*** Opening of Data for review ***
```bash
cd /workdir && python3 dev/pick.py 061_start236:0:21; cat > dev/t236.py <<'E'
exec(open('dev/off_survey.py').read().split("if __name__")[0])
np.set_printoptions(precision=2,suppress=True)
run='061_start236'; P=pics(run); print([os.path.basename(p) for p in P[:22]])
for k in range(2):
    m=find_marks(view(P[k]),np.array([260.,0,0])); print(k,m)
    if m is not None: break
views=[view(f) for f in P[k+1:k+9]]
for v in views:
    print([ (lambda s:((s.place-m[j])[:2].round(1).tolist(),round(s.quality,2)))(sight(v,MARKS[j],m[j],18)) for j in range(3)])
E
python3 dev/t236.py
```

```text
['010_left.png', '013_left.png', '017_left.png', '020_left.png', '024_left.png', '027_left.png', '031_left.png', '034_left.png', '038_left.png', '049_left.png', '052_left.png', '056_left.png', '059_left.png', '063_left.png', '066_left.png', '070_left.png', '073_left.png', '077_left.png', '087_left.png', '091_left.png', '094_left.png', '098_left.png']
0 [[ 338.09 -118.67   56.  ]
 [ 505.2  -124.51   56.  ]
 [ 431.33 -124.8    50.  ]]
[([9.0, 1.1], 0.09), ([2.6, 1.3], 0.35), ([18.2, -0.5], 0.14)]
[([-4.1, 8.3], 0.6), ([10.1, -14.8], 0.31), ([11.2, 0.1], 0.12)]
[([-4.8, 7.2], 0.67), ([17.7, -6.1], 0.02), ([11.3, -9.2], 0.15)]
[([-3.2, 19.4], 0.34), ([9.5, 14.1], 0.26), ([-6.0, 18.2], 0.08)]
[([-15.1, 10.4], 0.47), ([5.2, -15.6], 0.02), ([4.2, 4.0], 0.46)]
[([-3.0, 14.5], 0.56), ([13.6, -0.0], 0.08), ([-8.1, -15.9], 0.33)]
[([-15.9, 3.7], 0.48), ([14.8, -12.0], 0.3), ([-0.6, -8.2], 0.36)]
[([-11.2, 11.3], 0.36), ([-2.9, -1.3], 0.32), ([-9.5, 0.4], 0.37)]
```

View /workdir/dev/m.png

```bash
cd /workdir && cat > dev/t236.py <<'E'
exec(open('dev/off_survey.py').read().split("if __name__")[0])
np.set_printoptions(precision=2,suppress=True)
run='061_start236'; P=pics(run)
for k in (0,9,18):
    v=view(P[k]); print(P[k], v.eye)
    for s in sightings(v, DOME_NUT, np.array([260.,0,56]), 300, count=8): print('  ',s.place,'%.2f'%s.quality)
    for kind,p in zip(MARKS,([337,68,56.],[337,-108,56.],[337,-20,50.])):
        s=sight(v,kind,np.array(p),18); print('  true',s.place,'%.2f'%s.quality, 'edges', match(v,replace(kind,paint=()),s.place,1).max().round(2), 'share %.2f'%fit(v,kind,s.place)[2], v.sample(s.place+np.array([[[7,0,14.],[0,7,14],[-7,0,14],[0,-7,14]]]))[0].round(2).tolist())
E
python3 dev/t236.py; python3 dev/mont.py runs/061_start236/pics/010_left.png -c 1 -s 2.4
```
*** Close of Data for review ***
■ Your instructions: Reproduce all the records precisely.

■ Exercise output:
```bash
cd /workdir && python3 dev/pick.py 061_start236:0:21; cat > dev/t236.py <<'E'
exec(open('dev/off_survey.py').read().split("if __name__")[0])
np.set_printoptions(precision=2,suppress=True)
run='061_start236'; P=pics(run); print([os.path.basename(p) for p in P[:22]])
for k in range(2):
    m=find_marks(view(P[k]),np.array([260.,0,0])); print(k,m)
    if m is not None: break
views=[view(f) for f in P[k+1:k+9]]
for v in views:
    print([ (lambda s:((s.place-m[j])[:2].round(1).tolist(),round(s.quality,2)))(sight(v,MARKS[j],m[j],18)) for j in range(3)])
E
python3 dev/t236.py
```

```text
['010_left.png', '013_left.png', '017_left.png', '020_left.png', '024_left.png', '027_left.png', '031_left.png', '034_left.png', '038_left.png', '049_left.png', '052_left.png', '056_left.png', '059_left.png', '063_left.png', '066_left.png', '070_left.png', '073_left.png', '077_left.png', '087_left.png', '091_left.png', '094_left.png', '098_left.png']
0 [[ 338.09 -118.67   56.  ]
 [ 505.2  -124.51   56.  ]
 [ 431.33 -124.8    50.  ]]
[([9.0, 1.1], 0.09), ([2.6, 1.3], 0.35), ([18.2, -0.5], 0.14)]
[([-4.1, 8.3], 0.6), ([10.1, -14.8], 0.31), ([11.2, 0.1], 0.12)]
[([-4.8, 7.2], 0.67), ([17.7, -6.1], 0.02), ([11.3, -9.2], 0.15)]
[([-3.2, 19.4], 0.34), ([9.5, 14.1], 0.26), ([-6.0, 18.2], 0.08)]
[([-15.1, 10.4], 0.47), ([5.2, -15.6], 0.02), ([4.2, 4.0], 0.46)]
[([-3.0, 14.5], 0.56), ([13.6, -0.0], 0.08), ([-8.1, -15.9], 0.33)]
[([-15.9, 3.7], 0.48), ([14.8, -12.0], 0.3), ([-0.6, -8.2], 0.36)]
[([-11.2, 11.3], 0.36), ([-2.9, -1.3], 0.32), ([-9.5, 0.4], 0.37)]
```

View /workdir/dev/m.png

```bash
cd /workdir && cat > dev/t236.py <<'E'
exec(open('dev/off_survey.py').read().split("if __name__")[0])
np.set_printoptions(precision=2,suppress=True)
run='061_start236'; P=pics(run)
for k in (0,9,18):
    v=view(P[k]); print(P[k], v.eye)
    for s in sightings(v, DOME_NUT, np.array([260.,0,56]), 300, count=8): print('  ',s.place,'%.2f'%s.quality)
    for kind,p in zip(MARKS,([337,68,56.],[337,-108,56.],[337,-20,50.])):
        s=sight(v,kind,np.array(p),18); print('  true',s.place,'%.2f'%s.quality, 'edges', match(v,replace(kind,paint=()),s.place,1).max().round(2), 'share %.2f'%fit(v,kind,s.place)[2], v.sample(s.place+np.array([[[7,0,14.],[0,7,14],[-7,0,14],[0,-7,14]]]))[0].round(2).tolist())
E
python3 dev/t236.py; python3 dev/mont.py runs/061_start236/pics/010_left.png -c 1 -s 2.4
```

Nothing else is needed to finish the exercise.